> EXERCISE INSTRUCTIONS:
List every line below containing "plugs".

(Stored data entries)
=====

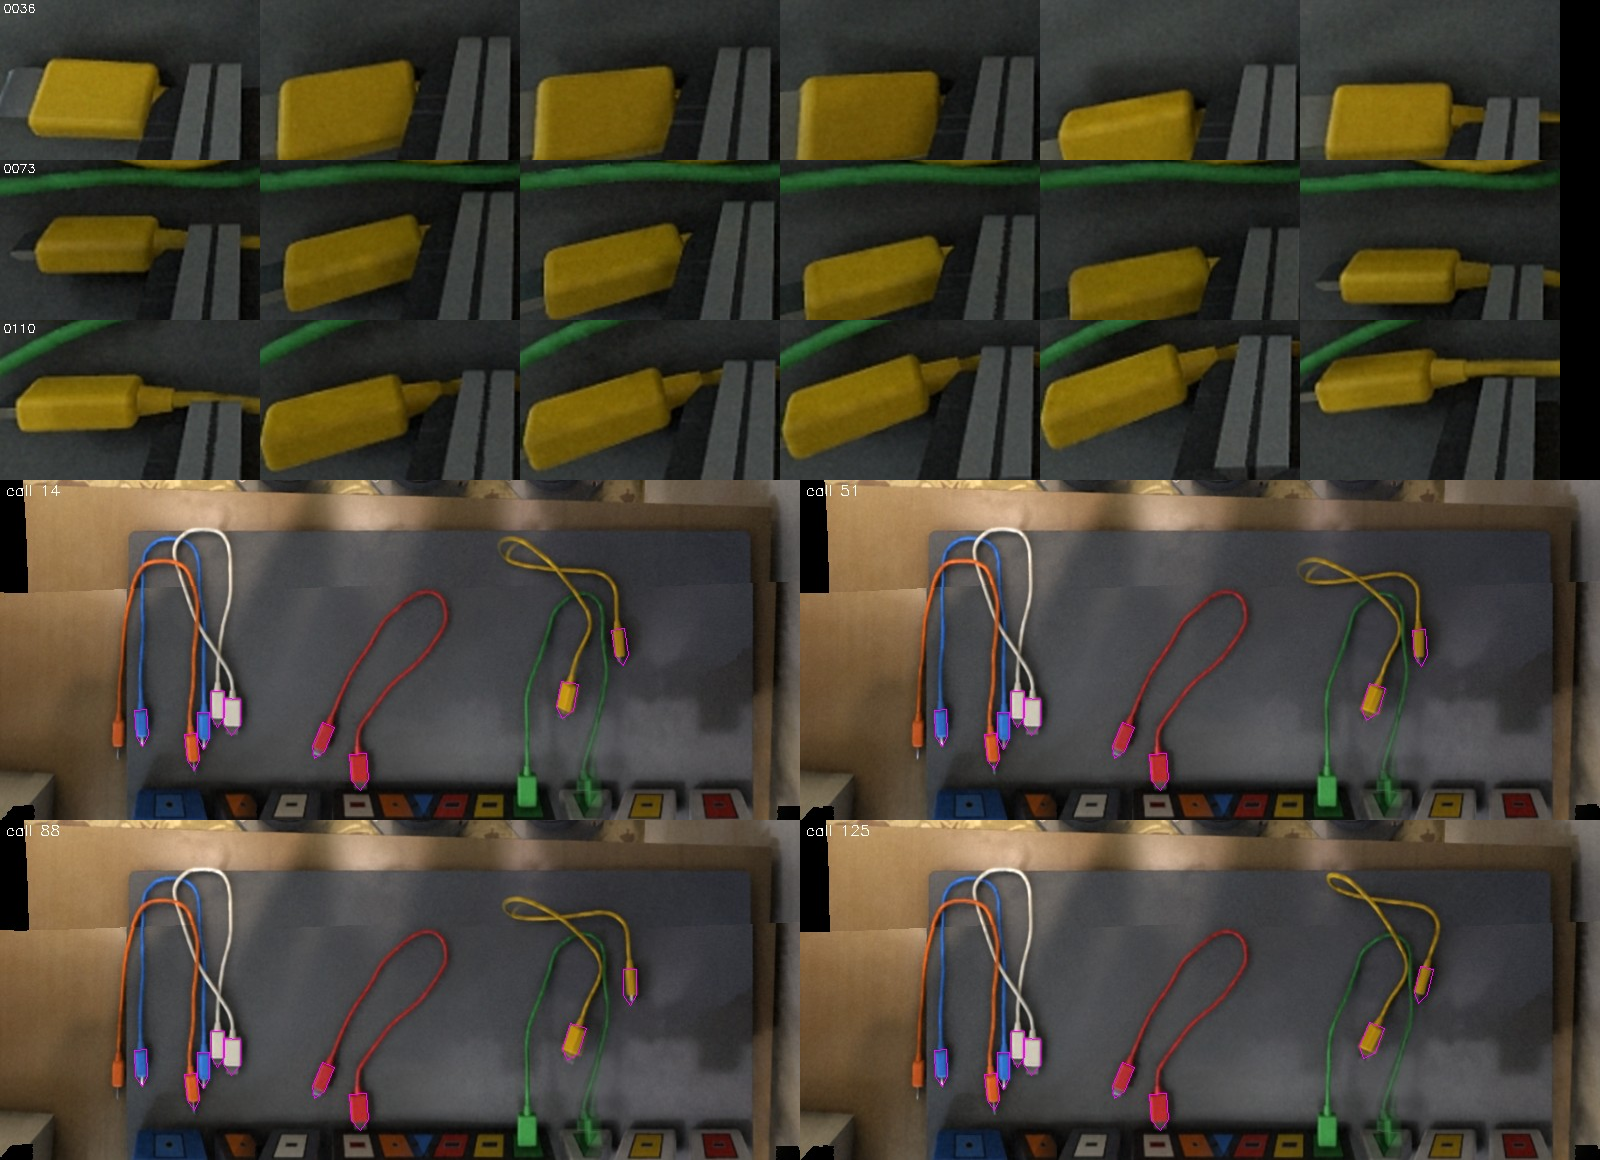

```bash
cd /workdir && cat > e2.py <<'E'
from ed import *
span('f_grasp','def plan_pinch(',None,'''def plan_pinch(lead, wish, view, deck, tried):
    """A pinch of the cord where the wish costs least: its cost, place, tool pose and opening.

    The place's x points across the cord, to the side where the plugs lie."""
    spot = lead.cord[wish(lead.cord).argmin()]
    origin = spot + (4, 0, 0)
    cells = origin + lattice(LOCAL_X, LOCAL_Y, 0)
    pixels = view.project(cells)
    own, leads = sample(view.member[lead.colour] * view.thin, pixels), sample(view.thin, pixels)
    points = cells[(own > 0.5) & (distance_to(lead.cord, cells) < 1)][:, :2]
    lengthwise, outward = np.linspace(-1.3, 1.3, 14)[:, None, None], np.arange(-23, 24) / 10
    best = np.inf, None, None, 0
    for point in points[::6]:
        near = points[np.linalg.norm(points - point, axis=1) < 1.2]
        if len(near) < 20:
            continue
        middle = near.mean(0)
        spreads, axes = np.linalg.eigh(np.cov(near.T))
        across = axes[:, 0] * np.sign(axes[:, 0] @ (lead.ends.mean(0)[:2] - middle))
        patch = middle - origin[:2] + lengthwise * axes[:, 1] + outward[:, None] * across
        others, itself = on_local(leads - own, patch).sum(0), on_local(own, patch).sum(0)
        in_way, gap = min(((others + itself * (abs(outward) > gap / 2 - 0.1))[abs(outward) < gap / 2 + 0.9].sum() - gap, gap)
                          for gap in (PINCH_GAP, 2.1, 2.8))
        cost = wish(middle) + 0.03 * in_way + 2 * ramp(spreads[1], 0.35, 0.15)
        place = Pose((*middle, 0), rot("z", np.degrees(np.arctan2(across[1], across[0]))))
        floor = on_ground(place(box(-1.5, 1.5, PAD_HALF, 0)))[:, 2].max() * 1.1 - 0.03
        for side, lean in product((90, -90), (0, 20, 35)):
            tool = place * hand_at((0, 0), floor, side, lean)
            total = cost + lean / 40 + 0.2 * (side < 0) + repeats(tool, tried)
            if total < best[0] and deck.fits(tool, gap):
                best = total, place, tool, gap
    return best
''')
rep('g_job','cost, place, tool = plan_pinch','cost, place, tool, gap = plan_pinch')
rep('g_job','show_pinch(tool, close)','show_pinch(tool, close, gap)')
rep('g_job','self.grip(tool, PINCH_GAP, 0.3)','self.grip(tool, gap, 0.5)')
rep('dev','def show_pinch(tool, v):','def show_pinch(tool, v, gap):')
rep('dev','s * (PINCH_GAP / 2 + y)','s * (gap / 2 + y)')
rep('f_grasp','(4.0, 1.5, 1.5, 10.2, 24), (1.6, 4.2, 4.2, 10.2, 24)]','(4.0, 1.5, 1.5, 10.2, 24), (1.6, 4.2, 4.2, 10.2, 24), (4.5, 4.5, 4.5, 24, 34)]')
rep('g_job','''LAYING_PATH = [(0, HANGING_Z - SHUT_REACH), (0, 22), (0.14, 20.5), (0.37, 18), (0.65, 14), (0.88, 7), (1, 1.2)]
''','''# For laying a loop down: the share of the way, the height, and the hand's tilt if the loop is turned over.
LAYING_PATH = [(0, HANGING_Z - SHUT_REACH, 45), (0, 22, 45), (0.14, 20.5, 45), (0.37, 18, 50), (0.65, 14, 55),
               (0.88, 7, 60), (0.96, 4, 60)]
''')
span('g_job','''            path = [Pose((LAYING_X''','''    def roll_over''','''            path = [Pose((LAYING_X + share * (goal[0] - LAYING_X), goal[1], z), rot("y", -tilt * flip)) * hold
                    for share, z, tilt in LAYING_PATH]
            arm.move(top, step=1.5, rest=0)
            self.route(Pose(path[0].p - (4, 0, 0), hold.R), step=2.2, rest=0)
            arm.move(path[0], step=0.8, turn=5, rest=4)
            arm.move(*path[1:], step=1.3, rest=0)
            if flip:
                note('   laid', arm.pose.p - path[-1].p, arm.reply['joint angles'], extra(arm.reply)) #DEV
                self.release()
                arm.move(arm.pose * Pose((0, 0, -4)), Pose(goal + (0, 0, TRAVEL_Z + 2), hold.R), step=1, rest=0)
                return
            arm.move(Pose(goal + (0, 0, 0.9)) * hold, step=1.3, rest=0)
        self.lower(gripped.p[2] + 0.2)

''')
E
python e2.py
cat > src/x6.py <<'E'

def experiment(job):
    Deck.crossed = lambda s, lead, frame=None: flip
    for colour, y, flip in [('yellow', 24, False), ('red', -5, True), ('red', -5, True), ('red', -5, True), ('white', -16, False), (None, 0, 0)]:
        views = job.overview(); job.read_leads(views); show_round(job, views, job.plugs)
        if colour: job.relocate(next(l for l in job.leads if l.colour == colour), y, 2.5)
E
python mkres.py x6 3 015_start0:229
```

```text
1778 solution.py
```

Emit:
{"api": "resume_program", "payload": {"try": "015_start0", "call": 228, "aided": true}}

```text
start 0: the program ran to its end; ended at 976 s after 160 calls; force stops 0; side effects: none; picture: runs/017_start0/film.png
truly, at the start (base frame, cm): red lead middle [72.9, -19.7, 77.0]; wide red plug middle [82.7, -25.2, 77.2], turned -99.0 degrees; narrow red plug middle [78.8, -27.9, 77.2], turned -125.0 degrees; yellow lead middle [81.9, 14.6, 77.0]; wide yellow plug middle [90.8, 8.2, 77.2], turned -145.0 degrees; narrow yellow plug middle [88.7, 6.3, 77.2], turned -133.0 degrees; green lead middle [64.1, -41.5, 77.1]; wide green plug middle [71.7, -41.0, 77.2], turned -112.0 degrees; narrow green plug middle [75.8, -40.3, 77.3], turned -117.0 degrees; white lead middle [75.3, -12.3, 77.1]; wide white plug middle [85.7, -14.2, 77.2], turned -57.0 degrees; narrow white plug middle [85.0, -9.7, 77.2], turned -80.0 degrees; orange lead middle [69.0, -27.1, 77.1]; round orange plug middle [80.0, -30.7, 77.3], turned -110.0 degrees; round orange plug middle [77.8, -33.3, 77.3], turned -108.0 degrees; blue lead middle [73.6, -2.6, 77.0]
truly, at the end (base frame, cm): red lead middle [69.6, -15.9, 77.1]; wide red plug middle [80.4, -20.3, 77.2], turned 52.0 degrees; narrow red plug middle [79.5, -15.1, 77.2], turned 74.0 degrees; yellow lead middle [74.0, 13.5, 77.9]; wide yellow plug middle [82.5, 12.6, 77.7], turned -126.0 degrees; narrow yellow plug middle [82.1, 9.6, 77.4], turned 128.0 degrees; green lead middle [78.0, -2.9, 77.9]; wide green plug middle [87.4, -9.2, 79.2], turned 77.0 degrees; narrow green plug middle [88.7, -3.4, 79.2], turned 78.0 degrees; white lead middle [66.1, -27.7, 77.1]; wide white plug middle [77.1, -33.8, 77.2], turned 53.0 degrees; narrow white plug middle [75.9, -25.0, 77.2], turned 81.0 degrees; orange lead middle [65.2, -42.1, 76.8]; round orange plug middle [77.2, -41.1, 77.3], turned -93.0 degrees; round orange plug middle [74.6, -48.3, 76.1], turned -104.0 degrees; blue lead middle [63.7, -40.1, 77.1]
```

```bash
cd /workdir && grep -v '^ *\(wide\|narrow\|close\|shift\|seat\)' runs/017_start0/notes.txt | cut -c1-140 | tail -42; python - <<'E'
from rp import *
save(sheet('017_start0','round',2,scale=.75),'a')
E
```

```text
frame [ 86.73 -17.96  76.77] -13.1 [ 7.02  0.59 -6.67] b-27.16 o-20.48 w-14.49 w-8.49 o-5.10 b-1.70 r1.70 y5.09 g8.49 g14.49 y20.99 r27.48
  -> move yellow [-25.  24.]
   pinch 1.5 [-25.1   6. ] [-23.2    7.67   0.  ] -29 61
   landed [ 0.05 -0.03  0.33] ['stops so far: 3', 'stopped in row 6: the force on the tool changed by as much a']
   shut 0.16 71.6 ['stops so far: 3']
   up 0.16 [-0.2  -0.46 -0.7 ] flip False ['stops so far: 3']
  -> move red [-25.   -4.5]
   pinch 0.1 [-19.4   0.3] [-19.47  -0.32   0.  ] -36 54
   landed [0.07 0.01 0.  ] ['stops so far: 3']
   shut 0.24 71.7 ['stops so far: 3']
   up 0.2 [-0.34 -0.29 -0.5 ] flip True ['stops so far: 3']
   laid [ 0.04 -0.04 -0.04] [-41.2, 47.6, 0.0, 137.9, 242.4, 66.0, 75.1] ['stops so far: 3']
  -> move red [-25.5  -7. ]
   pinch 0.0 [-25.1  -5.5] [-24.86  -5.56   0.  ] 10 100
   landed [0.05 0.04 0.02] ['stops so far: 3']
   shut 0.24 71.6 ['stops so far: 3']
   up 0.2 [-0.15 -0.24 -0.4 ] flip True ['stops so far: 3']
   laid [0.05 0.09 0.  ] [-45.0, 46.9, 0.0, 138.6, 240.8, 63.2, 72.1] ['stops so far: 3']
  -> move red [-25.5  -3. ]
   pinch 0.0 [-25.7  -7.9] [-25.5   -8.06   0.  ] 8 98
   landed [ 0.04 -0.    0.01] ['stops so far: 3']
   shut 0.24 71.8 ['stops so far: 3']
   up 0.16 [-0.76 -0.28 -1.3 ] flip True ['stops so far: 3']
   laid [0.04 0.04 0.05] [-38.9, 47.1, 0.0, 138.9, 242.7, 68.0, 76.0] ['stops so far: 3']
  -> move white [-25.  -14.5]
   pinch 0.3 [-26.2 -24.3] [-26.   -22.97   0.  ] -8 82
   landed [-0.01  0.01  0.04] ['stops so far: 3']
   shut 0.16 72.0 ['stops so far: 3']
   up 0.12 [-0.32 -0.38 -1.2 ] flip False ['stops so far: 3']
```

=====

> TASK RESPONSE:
    The place's x points across the cord, to the side where the plugs lie."""
        views = job.overview(); job.read_leads(views); show_round(job, views, job.plugs)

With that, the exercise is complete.